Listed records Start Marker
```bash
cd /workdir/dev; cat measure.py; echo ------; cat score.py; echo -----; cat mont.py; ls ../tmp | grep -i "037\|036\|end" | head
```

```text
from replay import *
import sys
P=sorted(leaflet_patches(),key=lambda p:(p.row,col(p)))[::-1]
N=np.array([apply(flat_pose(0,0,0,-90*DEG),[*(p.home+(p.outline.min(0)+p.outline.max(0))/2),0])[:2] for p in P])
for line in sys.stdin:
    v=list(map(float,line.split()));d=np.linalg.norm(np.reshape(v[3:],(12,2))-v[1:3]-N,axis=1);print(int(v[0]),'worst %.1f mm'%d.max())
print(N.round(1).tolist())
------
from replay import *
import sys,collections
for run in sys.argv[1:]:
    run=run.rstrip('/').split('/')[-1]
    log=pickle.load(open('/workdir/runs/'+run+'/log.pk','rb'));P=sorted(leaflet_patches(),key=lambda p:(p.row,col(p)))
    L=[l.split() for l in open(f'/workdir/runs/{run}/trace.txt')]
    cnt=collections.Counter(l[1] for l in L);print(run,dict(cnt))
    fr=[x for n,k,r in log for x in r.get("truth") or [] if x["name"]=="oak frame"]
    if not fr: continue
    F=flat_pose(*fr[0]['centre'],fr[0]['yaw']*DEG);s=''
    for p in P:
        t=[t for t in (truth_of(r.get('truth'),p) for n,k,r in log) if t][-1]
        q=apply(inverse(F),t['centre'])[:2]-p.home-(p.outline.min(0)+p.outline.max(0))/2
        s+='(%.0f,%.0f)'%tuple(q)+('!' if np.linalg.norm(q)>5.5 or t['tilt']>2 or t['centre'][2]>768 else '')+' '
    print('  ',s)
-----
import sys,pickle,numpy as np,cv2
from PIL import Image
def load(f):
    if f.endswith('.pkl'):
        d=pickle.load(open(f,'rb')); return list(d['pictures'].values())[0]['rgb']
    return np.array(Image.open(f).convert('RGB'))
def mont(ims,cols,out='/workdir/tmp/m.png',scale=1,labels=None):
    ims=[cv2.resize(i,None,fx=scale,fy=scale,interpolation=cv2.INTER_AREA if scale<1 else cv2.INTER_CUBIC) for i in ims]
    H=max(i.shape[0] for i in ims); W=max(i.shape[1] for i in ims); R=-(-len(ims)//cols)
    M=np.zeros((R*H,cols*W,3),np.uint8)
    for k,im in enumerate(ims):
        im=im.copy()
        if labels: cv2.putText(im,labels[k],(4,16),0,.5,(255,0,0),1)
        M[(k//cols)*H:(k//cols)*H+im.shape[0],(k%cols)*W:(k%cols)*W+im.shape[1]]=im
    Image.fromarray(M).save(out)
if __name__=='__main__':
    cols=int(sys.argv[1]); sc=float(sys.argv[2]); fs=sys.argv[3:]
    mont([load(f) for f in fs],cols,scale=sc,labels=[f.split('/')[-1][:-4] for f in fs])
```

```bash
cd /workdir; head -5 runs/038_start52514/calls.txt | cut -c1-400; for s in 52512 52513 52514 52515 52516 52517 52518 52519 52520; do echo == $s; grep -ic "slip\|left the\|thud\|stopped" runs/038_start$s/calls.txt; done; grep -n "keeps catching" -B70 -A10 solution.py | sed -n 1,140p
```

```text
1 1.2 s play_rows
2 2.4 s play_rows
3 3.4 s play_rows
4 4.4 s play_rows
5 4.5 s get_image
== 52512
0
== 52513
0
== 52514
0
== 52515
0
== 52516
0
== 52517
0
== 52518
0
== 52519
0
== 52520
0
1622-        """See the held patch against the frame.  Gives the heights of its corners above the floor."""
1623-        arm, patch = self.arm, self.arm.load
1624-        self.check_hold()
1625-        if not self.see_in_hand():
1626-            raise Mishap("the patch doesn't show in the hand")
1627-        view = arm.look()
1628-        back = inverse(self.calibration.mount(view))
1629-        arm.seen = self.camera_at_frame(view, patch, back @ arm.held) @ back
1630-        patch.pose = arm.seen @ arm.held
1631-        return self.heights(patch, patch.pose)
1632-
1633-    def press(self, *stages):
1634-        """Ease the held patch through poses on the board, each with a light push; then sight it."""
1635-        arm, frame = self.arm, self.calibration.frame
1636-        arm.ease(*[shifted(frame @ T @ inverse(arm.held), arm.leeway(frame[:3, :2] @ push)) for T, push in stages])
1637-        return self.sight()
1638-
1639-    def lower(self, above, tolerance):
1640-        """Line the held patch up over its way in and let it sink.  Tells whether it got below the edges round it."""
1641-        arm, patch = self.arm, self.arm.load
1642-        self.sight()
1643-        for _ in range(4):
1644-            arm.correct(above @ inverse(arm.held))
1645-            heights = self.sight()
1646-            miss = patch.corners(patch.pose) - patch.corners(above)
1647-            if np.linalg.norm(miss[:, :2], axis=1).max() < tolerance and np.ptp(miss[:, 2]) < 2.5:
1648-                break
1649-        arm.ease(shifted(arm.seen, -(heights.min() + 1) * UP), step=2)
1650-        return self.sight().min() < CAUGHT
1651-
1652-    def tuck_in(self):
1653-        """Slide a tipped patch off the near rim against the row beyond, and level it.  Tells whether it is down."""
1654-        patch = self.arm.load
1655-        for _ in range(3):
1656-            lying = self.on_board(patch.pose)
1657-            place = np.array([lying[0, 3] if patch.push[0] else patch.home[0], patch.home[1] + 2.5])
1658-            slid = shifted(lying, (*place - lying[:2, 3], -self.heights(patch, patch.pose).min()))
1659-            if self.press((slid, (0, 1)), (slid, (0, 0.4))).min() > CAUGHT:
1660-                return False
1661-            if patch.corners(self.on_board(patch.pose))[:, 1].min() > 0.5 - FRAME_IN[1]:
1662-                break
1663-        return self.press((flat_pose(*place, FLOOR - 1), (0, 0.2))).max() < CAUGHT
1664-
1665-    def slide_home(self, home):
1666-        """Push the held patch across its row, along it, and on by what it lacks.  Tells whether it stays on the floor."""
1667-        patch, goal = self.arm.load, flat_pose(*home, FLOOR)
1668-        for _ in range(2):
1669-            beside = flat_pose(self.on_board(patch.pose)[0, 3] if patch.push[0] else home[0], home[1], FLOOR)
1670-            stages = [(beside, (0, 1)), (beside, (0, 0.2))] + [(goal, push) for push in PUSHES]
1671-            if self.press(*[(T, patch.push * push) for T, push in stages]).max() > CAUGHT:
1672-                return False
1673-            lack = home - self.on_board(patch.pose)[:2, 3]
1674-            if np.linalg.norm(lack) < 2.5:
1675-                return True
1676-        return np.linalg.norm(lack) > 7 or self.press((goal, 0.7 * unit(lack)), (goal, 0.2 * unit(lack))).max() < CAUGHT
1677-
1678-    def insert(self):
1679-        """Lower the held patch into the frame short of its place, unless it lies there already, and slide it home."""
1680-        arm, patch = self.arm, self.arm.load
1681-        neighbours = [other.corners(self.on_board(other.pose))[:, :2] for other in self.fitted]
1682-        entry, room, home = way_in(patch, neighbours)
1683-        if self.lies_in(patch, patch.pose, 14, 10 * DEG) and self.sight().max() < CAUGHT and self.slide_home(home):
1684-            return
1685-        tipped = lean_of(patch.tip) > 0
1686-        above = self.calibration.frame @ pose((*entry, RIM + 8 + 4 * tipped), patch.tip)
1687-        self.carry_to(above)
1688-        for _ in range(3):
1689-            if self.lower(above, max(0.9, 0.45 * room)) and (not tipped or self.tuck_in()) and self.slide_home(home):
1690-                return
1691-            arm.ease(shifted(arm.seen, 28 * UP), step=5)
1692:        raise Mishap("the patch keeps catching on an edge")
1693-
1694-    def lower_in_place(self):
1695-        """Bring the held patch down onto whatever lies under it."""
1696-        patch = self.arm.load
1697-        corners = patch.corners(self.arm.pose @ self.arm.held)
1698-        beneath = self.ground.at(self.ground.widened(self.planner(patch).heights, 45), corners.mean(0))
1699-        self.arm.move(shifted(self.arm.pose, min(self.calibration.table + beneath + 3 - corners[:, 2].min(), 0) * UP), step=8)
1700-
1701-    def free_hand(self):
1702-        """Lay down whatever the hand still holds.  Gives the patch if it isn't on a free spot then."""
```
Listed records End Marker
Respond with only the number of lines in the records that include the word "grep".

2